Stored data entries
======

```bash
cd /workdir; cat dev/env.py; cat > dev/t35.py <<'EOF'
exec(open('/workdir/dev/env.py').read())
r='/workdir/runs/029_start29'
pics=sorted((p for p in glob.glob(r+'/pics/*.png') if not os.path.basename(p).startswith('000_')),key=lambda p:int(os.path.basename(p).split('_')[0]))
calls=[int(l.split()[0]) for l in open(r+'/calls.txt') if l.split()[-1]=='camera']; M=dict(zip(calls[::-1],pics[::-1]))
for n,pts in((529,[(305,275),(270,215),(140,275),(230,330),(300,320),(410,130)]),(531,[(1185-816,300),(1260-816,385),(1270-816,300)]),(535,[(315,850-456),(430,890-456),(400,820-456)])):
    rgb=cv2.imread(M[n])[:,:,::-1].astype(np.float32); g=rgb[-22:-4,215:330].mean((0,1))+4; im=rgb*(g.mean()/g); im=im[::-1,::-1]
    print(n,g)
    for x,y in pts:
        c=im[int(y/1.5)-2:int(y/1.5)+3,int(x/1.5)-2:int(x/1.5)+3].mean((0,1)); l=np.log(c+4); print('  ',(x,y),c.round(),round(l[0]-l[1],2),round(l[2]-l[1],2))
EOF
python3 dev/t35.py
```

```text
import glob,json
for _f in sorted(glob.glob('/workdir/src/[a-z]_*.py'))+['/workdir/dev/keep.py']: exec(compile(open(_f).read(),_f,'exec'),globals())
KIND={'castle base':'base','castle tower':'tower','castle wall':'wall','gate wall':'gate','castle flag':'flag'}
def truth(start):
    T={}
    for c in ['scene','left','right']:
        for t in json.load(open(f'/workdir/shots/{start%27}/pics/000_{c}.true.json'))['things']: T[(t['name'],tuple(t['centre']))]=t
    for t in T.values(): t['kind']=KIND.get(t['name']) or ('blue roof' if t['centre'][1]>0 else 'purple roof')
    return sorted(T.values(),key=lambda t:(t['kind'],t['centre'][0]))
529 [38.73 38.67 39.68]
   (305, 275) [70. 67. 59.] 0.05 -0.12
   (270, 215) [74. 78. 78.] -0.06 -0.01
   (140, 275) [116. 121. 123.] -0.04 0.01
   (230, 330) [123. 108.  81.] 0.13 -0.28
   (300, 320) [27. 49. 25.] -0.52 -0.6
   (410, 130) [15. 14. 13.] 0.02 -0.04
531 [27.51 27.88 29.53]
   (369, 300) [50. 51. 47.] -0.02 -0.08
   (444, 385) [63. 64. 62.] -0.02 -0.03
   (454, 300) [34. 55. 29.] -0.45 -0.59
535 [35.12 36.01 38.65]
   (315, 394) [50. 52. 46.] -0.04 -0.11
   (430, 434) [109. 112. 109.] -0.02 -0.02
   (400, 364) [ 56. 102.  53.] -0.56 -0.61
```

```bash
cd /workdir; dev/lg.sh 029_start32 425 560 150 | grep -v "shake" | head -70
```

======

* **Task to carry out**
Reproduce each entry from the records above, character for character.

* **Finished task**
```bash
cd /workdir; cat dev/env.py; cat > dev/t35.py <<'EOF'
exec(open('/workdir/dev/env.py').read())
r='/workdir/runs/029_start29'
pics=sorted((p for p in glob.glob(r+'/pics/*.png') if not os.path.basename(p).startswith('000_')),key=lambda p:int(os.path.basename(p).split('_')[0]))
calls=[int(l.split()[0]) for l in open(r+'/calls.txt') if l.split()[-1]=='camera']; M=dict(zip(calls[::-1],pics[::-1]))
for n,pts in((529,[(305,275),(270,215),(140,275),(230,330),(300,320),(410,130)]),(531,[(1185-816,300),(1260-816,385),(1270-816,300)]),(535,[(315,850-456),(430,890-456),(400,820-456)])):
    rgb=cv2.imread(M[n])[:,:,::-1].astype(np.float32); g=rgb[-22:-4,215:330].mean((0,1))+4; im=rgb*(g.mean()/g); im=im[::-1,::-1]
    print(n,g)
    for x,y in pts:
        c=im[int(y/1.5)-2:int(y/1.5)+3,int(x/1.5)-2:int(x/1.5)+3].mean((0,1)); l=np.log(c+4); print('  ',(x,y),c.round(),round(l[0]-l[1],2),round(l[2]-l[1],2))
EOF
python3 dev/t35.py
```

```text
import glob,json
for _f in sorted(glob.glob('/workdir/src/[a-z]_*.py'))+['/workdir/dev/keep.py']: exec(compile(open(_f).read(),_f,'exec'),globals())
KIND={'castle base':'base','castle tower':'tower','castle wall':'wall','gate wall':'gate','castle flag':'flag'}
def truth(start):
    T={}
    for c in ['scene','left','right']:
        for t in json.load(open(f'/workdir/shots/{start%27}/pics/000_{c}.true.json'))['things']: T[(t['name'],tuple(t['centre']))]=t
    for t in T.values(): t['kind']=KIND.get(t['name']) or ('blue roof' if t['centre'][1]>0 else 'purple roof')
    return sorted(T.values(),key=lambda t:(t['kind'],t['centre'][0]))
529 [38.73 38.67 39.68]
   (305, 275) [70. 67. 59.] 0.05 -0.12
   (270, 215) [74. 78. 78.] -0.06 -0.01
   (140, 275) [116. 121. 123.] -0.04 0.01
   (230, 330) [123. 108.  81.] 0.13 -0.28
   (300, 320) [27. 49. 25.] -0.52 -0.6
   (410, 130) [15. 14. 13.] 0.02 -0.04
531 [27.51 27.88 29.53]
   (369, 300) [50. 51. 47.] -0.02 -0.08
   (444, 385) [63. 64. 62.] -0.02 -0.03
   (454, 300) [34. 55. 29.] -0.45 -0.59
535 [35.12 36.01 38.65]
   (315, 394) [50. 52. 46.] -0.04 -0.11
   (430, 434) [109. 112. 109.] -0.02 -0.02
   (400, 364) [ 56. 102.  53.] -0.56 -0.61
```

```bash
cd /workdir; dev/lg.sh 029_start32 425 560 150 | grep -v "shake" | head -70
```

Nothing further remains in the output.